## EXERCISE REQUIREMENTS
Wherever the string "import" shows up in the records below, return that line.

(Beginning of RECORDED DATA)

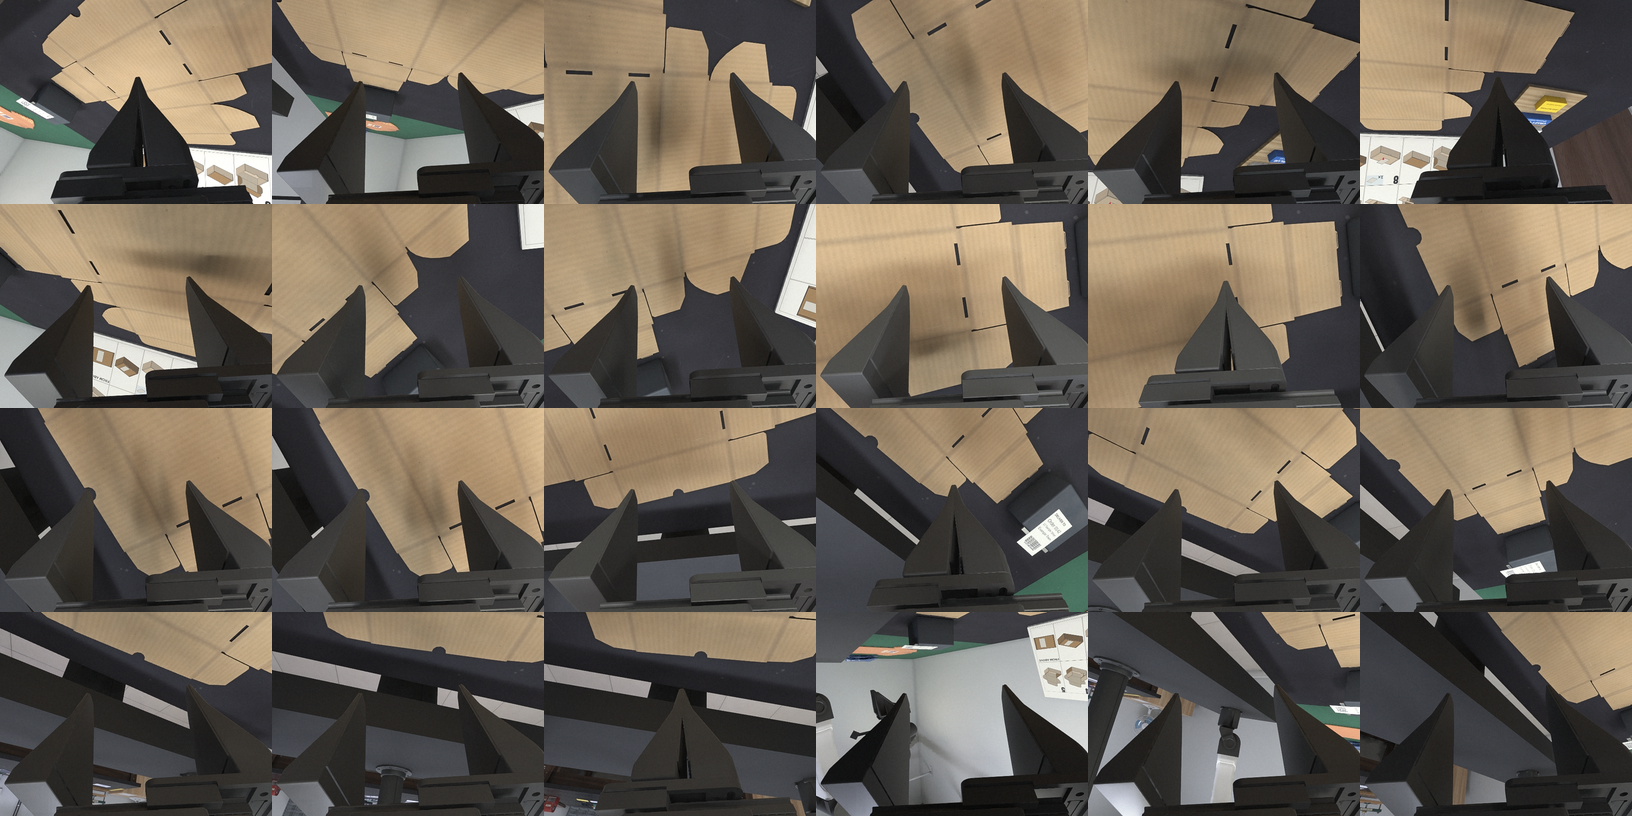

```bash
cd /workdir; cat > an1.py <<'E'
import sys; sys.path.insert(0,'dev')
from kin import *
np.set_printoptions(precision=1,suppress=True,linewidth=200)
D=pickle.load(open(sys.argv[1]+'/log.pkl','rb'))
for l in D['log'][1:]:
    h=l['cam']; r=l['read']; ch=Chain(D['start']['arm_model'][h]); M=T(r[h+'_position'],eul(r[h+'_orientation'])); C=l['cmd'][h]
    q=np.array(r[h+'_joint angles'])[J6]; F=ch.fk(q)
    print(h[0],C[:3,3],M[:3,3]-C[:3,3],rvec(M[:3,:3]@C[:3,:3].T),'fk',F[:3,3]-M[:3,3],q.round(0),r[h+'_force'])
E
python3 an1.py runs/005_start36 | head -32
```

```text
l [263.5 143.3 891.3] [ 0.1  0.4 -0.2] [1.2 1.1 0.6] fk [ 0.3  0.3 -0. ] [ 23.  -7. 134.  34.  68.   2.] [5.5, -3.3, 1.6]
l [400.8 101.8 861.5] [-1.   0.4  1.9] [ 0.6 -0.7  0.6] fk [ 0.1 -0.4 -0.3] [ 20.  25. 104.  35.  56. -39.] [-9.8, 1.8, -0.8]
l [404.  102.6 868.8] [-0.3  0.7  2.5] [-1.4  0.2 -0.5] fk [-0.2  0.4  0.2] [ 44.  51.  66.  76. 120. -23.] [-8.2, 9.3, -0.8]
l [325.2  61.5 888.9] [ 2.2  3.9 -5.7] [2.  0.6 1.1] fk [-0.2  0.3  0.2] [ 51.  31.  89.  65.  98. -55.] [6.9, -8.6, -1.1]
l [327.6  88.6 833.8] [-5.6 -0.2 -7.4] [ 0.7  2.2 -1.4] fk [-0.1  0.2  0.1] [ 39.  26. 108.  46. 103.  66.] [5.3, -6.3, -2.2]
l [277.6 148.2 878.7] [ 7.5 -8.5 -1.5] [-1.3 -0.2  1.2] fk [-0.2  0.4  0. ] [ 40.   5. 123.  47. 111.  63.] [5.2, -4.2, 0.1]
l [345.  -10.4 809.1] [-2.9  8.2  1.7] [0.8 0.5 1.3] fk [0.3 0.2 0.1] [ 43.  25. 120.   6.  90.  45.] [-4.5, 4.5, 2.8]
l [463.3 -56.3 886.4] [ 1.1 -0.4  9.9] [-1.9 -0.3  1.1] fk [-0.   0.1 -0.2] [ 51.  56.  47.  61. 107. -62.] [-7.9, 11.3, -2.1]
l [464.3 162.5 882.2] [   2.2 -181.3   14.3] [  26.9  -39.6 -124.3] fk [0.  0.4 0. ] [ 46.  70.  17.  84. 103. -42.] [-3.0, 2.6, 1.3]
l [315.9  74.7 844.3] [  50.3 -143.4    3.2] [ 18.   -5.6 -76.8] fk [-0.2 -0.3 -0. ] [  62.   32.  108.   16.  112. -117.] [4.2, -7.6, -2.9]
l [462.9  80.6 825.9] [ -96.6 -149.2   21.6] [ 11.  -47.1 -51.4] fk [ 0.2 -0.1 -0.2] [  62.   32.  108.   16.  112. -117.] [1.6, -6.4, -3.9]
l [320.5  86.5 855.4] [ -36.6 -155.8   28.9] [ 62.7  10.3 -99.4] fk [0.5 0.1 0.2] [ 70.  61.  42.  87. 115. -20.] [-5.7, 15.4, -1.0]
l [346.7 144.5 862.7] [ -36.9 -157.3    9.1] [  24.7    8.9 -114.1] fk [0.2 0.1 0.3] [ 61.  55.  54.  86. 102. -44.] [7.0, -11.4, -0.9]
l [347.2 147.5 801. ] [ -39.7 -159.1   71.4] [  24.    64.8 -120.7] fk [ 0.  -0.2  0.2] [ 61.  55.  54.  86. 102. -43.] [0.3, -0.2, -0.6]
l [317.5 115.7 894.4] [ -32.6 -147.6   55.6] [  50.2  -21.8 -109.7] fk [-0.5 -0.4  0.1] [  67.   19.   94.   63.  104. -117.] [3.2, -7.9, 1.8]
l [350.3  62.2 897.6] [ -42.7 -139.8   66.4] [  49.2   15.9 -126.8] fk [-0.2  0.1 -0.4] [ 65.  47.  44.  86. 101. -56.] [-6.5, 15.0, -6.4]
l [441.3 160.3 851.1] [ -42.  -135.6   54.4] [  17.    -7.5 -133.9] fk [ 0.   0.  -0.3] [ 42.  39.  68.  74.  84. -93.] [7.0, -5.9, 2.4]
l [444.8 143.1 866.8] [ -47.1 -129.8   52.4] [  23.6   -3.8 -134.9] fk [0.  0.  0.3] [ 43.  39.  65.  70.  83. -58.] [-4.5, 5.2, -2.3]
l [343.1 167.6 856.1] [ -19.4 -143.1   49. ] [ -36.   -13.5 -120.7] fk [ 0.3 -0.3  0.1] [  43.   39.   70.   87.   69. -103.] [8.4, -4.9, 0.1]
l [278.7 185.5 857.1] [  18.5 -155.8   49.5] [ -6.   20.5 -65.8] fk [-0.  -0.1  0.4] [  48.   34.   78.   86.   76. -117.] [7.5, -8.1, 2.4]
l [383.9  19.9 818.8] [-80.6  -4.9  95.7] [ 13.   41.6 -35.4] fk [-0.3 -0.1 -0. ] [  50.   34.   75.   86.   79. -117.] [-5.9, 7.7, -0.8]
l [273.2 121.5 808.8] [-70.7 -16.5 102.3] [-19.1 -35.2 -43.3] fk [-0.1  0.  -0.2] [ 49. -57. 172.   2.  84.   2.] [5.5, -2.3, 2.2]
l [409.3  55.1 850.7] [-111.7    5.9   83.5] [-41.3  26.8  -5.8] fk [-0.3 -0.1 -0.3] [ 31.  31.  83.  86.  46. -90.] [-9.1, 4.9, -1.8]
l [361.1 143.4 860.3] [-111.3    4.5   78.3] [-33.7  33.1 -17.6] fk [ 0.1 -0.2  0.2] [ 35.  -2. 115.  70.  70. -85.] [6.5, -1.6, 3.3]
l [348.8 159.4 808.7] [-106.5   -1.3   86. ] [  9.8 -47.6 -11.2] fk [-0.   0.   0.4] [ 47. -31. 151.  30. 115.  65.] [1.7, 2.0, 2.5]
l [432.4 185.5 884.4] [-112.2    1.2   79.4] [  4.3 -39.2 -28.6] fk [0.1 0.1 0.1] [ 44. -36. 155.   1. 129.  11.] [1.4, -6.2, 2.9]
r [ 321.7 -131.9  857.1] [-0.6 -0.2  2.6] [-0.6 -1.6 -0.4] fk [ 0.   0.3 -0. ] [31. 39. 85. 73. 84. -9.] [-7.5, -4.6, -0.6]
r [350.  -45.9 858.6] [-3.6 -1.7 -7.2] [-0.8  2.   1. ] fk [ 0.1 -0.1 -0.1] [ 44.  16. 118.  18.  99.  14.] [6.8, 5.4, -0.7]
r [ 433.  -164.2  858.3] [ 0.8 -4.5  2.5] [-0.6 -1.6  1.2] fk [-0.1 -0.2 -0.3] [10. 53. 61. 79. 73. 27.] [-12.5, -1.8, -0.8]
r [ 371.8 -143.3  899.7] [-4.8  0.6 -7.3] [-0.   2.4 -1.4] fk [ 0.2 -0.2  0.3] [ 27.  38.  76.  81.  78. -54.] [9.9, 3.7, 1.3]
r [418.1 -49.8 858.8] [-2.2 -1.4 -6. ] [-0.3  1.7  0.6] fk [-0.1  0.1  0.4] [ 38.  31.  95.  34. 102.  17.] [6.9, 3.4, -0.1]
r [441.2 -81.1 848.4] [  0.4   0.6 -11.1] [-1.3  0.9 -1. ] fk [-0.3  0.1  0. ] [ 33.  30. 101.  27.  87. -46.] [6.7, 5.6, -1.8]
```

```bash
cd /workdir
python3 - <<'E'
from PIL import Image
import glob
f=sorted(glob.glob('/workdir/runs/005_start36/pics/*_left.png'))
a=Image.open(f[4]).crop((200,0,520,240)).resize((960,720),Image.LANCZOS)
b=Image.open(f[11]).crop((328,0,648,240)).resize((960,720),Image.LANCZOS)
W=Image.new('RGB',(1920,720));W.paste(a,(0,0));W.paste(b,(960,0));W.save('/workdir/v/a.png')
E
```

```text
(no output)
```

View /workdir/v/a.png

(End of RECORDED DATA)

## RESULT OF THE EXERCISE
import sys; sys.path.insert(0,'dev')
from kin import *
from PIL import Image
import glob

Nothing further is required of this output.